Who’s Loving You? (editor: Sareeta Domingo)

: Catriona Troth

What We Thought of It:

In her introduction to this collection of short stories she has curated, Sareeta Domingo remembers how: “Between the pages of my beloved books, it soon became apparent that neither tales of romantic woe, nor the sexy bonkbusters I’d eye curiously on the shelves {…}, nor even those sophisticated, classically revered literary tales of love and honour, featured any people who looked like me.” Did that mean, she asked herself, that love and desire were not for young people of colour like her?

In response to that, and because she loves the romance genre, Domingo curated this anthology “to create space for British women of colour to write about romantic love in all its many guises.”

If Bolu Babalola’s short story collection, Love in Colour, reached back into folklore for its inspiration, these stories are contemporary – or in some cases futuristic. In Varaizo’s ‘Long Distance’, a love affair with a heart-breaking twist blossoms over a near-future vision of social media. ‘No one is Lonely’ by Rowan Hisayo Buchanan takes place in a London that has been engulfed with floods, “where wilting bunches of flours are tied to posts where the drowned were lost.”

There are gay characters and straight, cis and trans. Sara Collins ‘Brief Encounters’ brings the classic tale to present day London with new energy, while in Daniellé Dash’s ‘The Row’, a woman fleeing a relationship gone wrong finds solace in the tender touch of a hairdresser’s fingers. Dorothy Koomson’s ‘My Heart Beats’, features a couple whose relationship seems to be a sequence of missed opportunities – can they finally connect?

Domingo’s own ‘The Waves Will Carry Us Back’ features a refugee rescued from the sea by a surfer, while Kuchenga’s ‘Rain … Doubtful’ gives us a transwoman finding unqualified love and acceptance.

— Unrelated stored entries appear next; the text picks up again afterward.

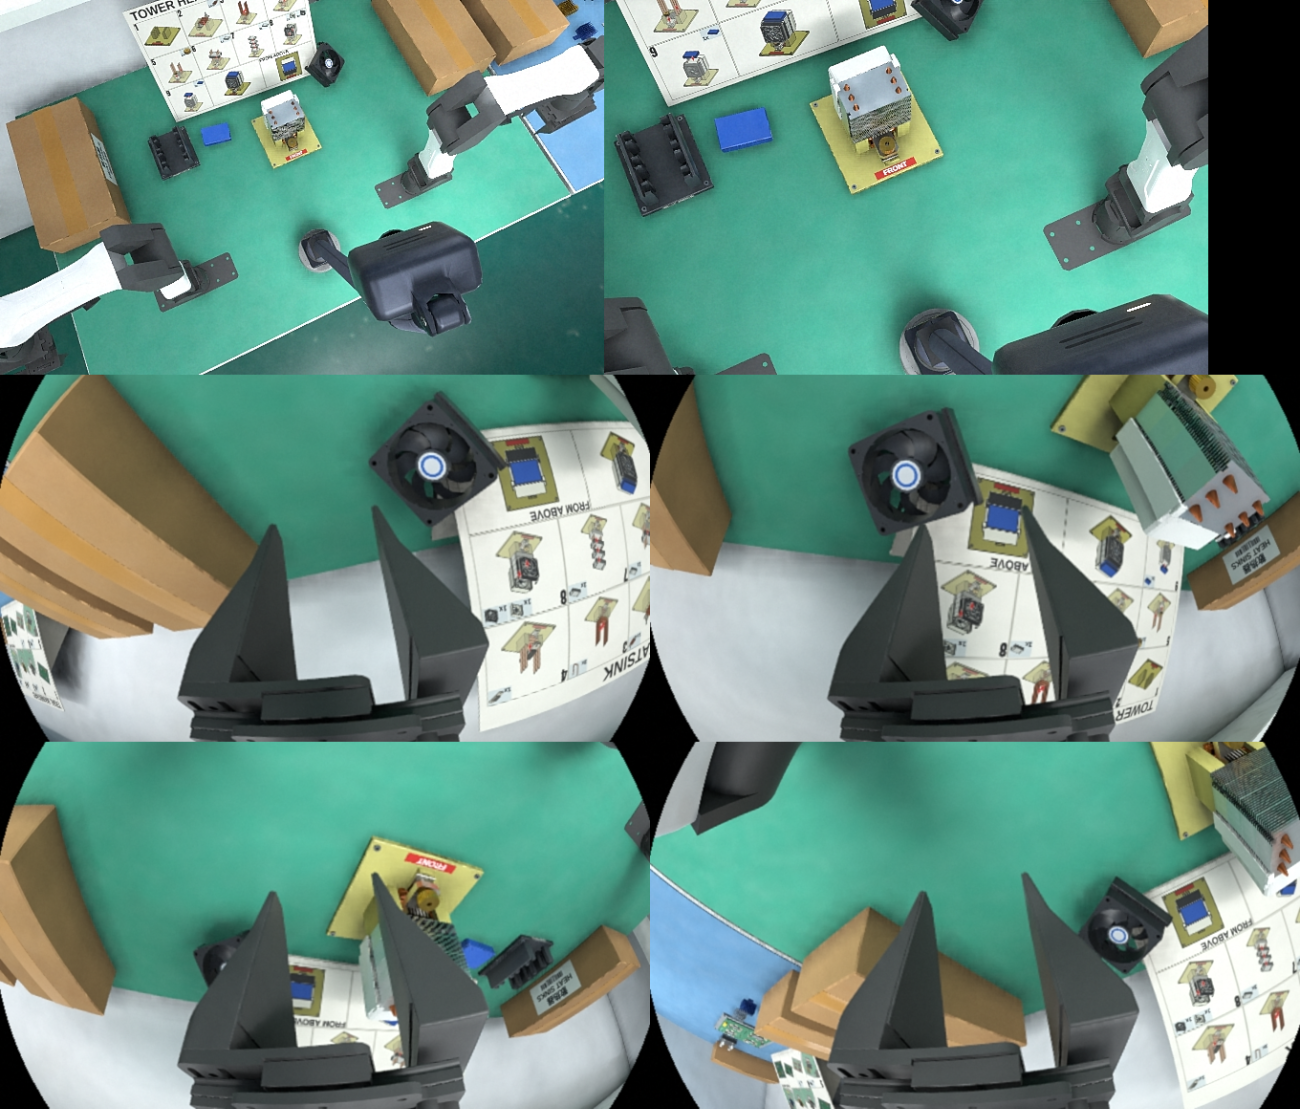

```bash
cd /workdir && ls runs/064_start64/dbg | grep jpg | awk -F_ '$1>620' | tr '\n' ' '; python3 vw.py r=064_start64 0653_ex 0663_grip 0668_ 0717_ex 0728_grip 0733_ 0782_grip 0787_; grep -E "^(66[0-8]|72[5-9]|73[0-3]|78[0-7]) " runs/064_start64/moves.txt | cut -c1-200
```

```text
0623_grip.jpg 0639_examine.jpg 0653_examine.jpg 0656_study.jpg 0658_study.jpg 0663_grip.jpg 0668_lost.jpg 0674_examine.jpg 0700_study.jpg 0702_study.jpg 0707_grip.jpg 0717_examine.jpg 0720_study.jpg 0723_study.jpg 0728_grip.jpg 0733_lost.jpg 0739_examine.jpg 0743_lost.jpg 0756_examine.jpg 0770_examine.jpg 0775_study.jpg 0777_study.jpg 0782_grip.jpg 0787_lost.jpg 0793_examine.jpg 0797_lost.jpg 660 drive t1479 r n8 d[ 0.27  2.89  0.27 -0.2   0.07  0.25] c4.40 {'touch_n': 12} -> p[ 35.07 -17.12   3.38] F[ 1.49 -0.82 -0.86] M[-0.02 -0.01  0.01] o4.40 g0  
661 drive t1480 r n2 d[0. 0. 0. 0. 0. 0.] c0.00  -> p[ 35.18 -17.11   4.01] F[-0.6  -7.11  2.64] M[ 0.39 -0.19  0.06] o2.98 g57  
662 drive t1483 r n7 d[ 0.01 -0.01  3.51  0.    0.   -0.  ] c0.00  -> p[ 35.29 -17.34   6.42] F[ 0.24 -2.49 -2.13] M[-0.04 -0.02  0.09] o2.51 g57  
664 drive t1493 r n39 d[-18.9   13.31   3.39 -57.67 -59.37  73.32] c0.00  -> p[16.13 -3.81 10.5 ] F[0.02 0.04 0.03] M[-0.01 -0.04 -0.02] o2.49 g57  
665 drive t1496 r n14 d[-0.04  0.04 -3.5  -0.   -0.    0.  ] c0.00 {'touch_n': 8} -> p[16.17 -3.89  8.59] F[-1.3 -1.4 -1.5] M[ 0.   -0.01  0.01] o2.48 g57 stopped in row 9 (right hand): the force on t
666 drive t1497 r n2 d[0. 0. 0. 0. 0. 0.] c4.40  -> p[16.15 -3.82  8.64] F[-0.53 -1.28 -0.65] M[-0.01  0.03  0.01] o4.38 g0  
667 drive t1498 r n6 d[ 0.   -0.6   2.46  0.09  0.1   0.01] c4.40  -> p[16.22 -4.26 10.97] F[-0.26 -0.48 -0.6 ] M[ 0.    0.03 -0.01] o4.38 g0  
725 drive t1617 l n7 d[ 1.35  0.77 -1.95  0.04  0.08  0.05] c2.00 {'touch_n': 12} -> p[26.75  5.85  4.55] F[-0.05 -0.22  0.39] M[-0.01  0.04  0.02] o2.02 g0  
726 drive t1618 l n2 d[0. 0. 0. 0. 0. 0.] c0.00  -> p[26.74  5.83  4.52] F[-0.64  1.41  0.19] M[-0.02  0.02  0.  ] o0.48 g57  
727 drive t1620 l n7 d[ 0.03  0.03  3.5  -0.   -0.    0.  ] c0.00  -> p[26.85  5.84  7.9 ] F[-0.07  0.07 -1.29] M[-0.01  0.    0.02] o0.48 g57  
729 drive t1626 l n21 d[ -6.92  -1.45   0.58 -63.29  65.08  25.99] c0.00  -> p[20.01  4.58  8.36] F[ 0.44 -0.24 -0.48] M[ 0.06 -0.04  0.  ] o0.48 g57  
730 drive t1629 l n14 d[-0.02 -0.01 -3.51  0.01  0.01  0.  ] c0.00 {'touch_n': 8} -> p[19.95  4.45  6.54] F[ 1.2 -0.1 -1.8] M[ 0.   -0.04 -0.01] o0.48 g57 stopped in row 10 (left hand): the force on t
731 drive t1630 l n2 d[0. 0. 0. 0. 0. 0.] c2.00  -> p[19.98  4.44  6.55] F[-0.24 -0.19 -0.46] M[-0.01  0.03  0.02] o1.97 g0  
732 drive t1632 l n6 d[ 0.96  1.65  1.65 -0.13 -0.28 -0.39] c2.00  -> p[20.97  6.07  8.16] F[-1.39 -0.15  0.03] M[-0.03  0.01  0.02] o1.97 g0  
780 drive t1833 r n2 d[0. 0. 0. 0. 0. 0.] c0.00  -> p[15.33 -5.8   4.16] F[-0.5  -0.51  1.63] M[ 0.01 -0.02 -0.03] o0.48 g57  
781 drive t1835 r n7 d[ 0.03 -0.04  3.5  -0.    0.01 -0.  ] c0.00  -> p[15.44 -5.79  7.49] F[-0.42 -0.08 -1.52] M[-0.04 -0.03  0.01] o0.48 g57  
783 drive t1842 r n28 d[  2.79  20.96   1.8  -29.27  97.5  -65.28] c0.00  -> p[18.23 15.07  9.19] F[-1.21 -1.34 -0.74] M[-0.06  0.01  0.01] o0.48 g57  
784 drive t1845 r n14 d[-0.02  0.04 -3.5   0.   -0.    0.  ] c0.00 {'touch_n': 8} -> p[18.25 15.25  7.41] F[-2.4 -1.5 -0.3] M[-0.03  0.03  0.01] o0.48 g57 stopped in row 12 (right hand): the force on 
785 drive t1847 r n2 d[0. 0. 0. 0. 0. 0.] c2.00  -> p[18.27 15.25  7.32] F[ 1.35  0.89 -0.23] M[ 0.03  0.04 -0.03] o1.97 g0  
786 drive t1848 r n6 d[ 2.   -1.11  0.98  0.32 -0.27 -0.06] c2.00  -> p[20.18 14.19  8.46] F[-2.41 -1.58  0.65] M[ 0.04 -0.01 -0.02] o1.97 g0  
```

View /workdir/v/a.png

The stories travel the world too. Returning to Iran for a mother’s funeral results in a meeting of hearts and minds in a wholly unexpected location in Sara Jafari’s ‘Motherland’. In Kelechi Okafor’s ‘The Watchers’, a kind of guardian angel drawn from Nigerian cosmology watches over a pair of souls who meet time after time as they are reincarnated into different lives. In Amna Saleem’s ‘Rani’, a grandmother’s tale of love during Partition interweaves with her granddaughter’s.

These are tales with an edge to them. The women in them are empowered – they choose love, or reject it, on their own terms. There are stories that are tender, erotic, funny and tragic. They are rich with sentences that distil and capture emotion, whether it is Sara Collins on being assailed by grief:

“There is nowhere in the train station where she can scream or pound her knees or keel over, nowhere to make cow-like noises, why don’t they build somewhere like that – like public toilets, but for grief?”

Or Amna Saleem on a child carrying the weight of family expectations:

“Conspicuously linking me to a rich ancestral tapestry where growing up, I half expected to discover I was a latent vampire slayer waiting to become the brown Buffy Summers of Scotland”

There is something, surely, to appeal to everyone. Certainly a heartfelt demonstration that, as Domingo says: “Love is inside us – all of us.”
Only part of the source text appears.